The good news is, almost every performance mod we've made has improved fuel economy as a by-product of making more power through improved engine efficiency. I installed a Mazdaspeed Cold Air Intake kit ($300 from the dealer, made by AEM) when the car had about 20,000 miles on it. The CAI doesn't replace all the piping before the turbo, and the turbo inlet pipe is a mangled restrictive mess of molded plastic, so I fabricated a 2.5" mandrel bent aluminum inlet pipe with the proper connections for the boost control solenoid and the compressor bypass valve return tube. The factory intake is very restrictive so I expected large gains. Peak gains were around 35whp (see dyno charts below). I also cut out two of the resonators from the exhaust and replaced them with straight tubing to make the car a little louder (it's about the same volume as an aftermarket cat-back now). The factory exhaust is 2.5" mandrel bent stainless steel, so I didn't see a need to upgrade it on a ~300whp car. I also experimented with cleaning up some casting flaws in the top mounted intercooler, and found another few whp (about 5).

The factory 18" wheels and tires performed very nicely, but were heavy for their (lack of) width. On the poorly maintained roads in my area pinch flats were a real problem, too. After ruining 4 tires within 3 months I decided we would have to downsize the wheels to gain some durability. I also wanted to take advantage of more wear resistant tires not available in the factory tire size. I ordered a set of 16" Sport Edition F2 wheels from Tire Rack. They fit very nicely (they just barely clear the brakes) and are 4 pounds lighter than the stock 18" wheels, and the 205/60-16 Yokohama Avid Touring S318 tires are 5 pounds lighter than the stock 18" Potenza RE050A tires. Nine pounds per wheel is a substantial weight savings. The size change has also solved the problem with the pinch flatting, in the 3 years since we changed the wheels there has not been a single flat tire.
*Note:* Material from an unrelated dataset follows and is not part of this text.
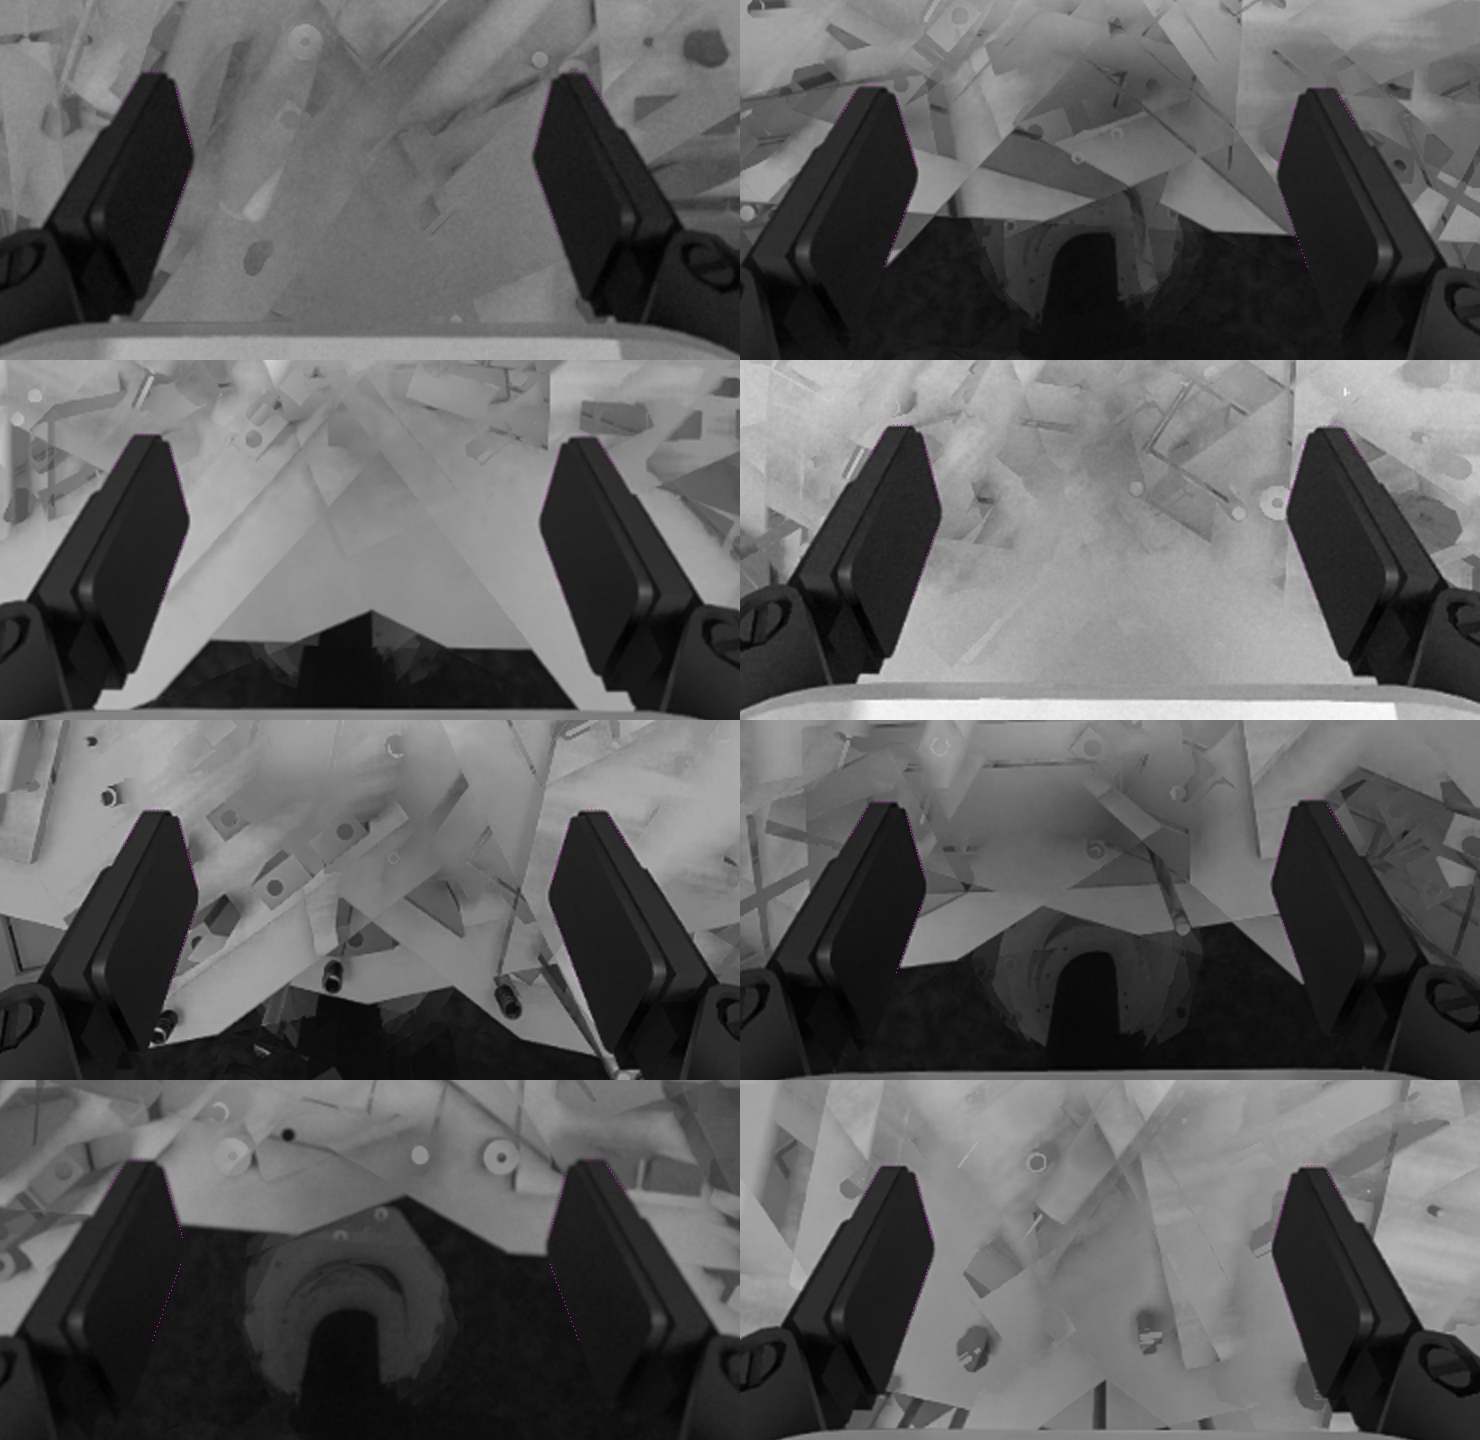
We did sacrifice some performance with the 10mm reduction in section width, two inch diameter drop in wheel size and the move from performance tires to touring tires, but it's not as bad as it seems. You only notice it if you ask the car for more than 7/10ths.

If you frequent any of the online Mazda forums, you're probably wondering where my rant is about all the stuff that broke or what a POS this car is. Well, there's a reason you missed that part...
The car has been VERY reliable and has not left us sitting on the side of the road AT ALL.

Here's a list of things have worn out or failed. (This list doesn't include scheduled maintenance.)

  • When it was almost new one of the rear shocks started to leak, and was replaced free under warranty. Factory defect I suppose. Time to fix- 1 day at the dealer.
  • Once winter hit frigid temperatures caused the swaybar bushings to creak on large bumps, and required spraying with silicone lube every oil change to stop this (only during cold weather). This is a problem on most cars with hard suspension bushings. Time to fix - 5 minutes each oil change.
  • The motor mount bolt recall was performed (no problems before or after related to it). Time to fix - 1 day at the dealer.
  • At ~30,000 miles it had a code for an emissions system problem. An emissions system valve was recalled and was replaced free. Time to fix - 1 day at the dealer.
  • At ~70,000 miles The front brake pads and rotors were worn out and I replaced them with Wearever rotors and Hawk HPS brake pads. Time to fix- 1 hour (the front pad clips are difficult to figure out).
  • At ~70,000 miles a code for insufficient EGR flow was triggered. It went away after a few hours by itself (I checked the EGR pintle and it was not stuck, so I assume the tube is clogging up). I didn't clean the tube at this point. Time to attempt to fix- 0.5 hour.
  • At ~84,000 miles the same rear shock that was replaced at 10K miles is leaking again (no doubt thanks to the wonderful potholes here). This will be the first part I'll have to pay for out of my own pocket, which is impressive. I replaced both rear shocks (to be safe) with a pair of Mazda 5 van shocks (a tip from the forums, they have stiffer damping and cost less). Cost- $30 each ($60 total). Time to fix- 1.2 hours.
  • At ~90,000 miles I replaced the serpentine belt tensioner because it was making noise. The whole assembly was only $34 (very inexpensive for that part). Time to fix- 0.8 hour.
  • At ~100,000 miles I noticed the rubber part of the Mazdaspeed (AEM) air filter was starting to crack from dry-rotting. I removed it and installed the factory air filter system and contacted AEM about the warranty. They agreed to replace it, but I couldn't find the receipt for proof of purchase so I never sent it in.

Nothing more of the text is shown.